There's this woman who works for Chevrolet called Alba Colon. And she's amazing—she's the lead engineer for the NASCAR engine program. She gives a lot of talks for STEM to high school students and groups. The story she tells is, when she was a young girl in Puerto Rico, she wanted to be an astronaut because of Sally Ride. And she later decided, for whatever reason, that she didn't want that path. She saw an SAE race team and was exposed to racing for the first time and captivated by it. The point of her talk is, it's OK if your dream changes. If you have a dream, you go for it, maybe you change your mind. But it's OK if you do.

My takeaway was the part about Sally Ride. I mean, she could've wanted to be an astronaut by watching Buzz Aldrin. And then it happened to me. A bunch of years ago, I was working for Aston Martin and reading Automotive News, the trade magazine. There's always new stories about promotions, and there was one about a woman who was just appointed as an executive at a big company. My background fit the job, and it struck me that I might be better suited for it. I built my network for two years [with that in mind], and coincidentally or not, I was later recruited for a similar position, at FiatChrysler as a director of motorsport.

And then here it is, a year ago, and I read this quote about women only knowing when they see it. And I said, "Oh my god, I did this myself." I'd been reading that magazine for ten years, men's appointments to new roles, and I never once thought, I could do that?

So shame on me. We do it. We absolutely do it.

KL: When I was growing up, there was almost nobody female racing in Europe at that time, successfully anyway. So I never thought that it was really an option for me. I just was very fortunate and very determined and I ended up getting there.

Then when I came over here, I saw people like [Indy racer] Sarah Fisher---you kind of open your eyes to the possibilities. And that's been really showcased since the announcement. We've had a number of young girls say "How do I get involved? I really want to do this, I didn't know that it was possible."

We're not being feministic. We're just trying to showcase that there are enough really talented women to make a successful team.

There's so much baggage attached to gender in this business.
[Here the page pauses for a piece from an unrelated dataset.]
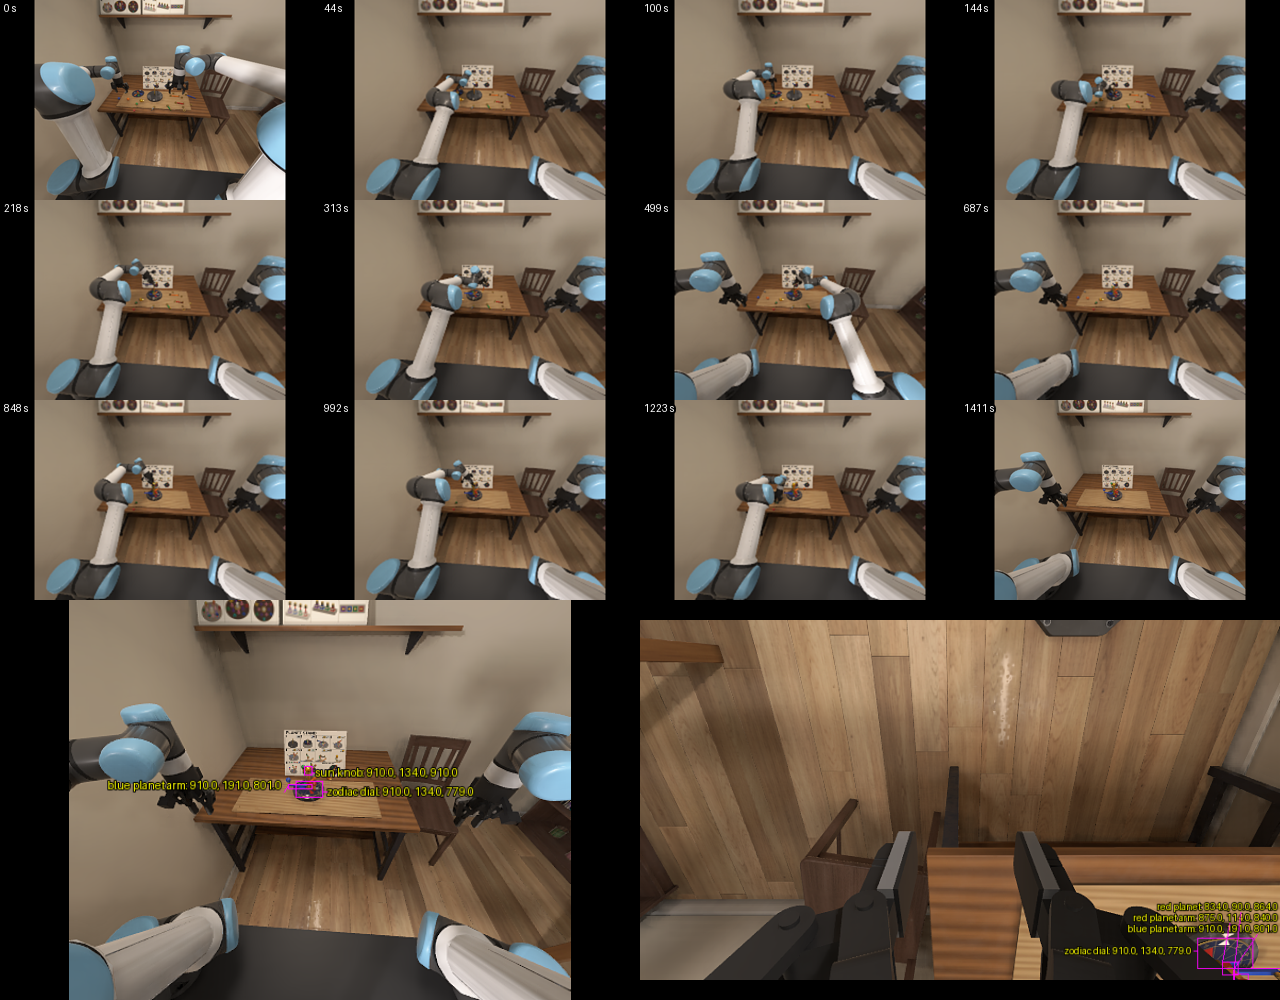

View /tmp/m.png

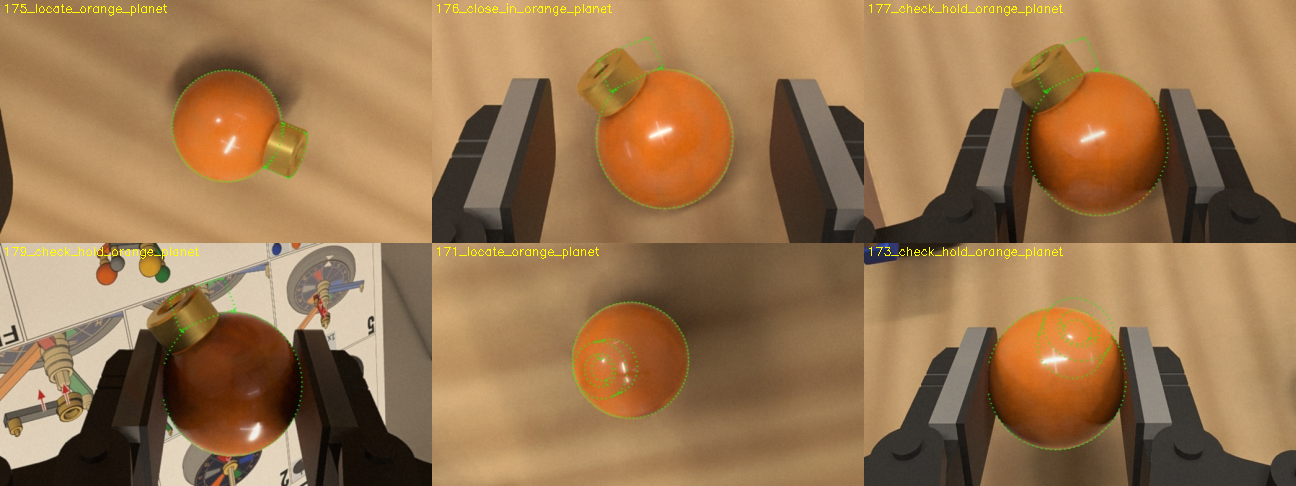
BP: It's subliminal. It's not like anyone's actively doing it or doesn't want it to change. It's just the way things have always been.

I told Jessica Rowe, our junior engineer, the Automotive News story last week. Then I asked her how she got into engineering. She said, "I grew up in Kansas, and my dad's an engineer, and he would take me to NASCAR races, and I loved it. When I was in school, Danica Patrick was on the front page. But I didn't want to be a racing driver---it just didn't appeal to me. Then, a couple of years ago, I read about Leena Gade, the lead engineer on Audi's prototype program." Gade has won the 24 Hours of Le Mans a couple of times. Jessica told me, "When I saw Lena Gade, I knew I could become a racing engineer."

One thing I've had to say to the ladies, we've had a few butterflies leading up to the announcement. We're---engineers and PR people---not used to drawing attention to gender. If anything, we'd minimize it. We all work very hard, and none of us have gotten any doors opened because we're women. So pointing that out is uncomfortable.

Even if you're not doing it for gain, someone's going to assume that.

BP: It's implied that you're doing it to get doors opened.

You appear to have the right reasons.

BP: Because of all the girls that are waiting to see Sally Ride and Leena Gade. Making sure that everybody knows that, if they want to be here, they can be here. We'd love to get more women into racing, but if their dream changes, and they want to design that passenger car, or go into space, then ... victory.

Interviews were not conducted simultaneously. Responses have been edited for length and clarity.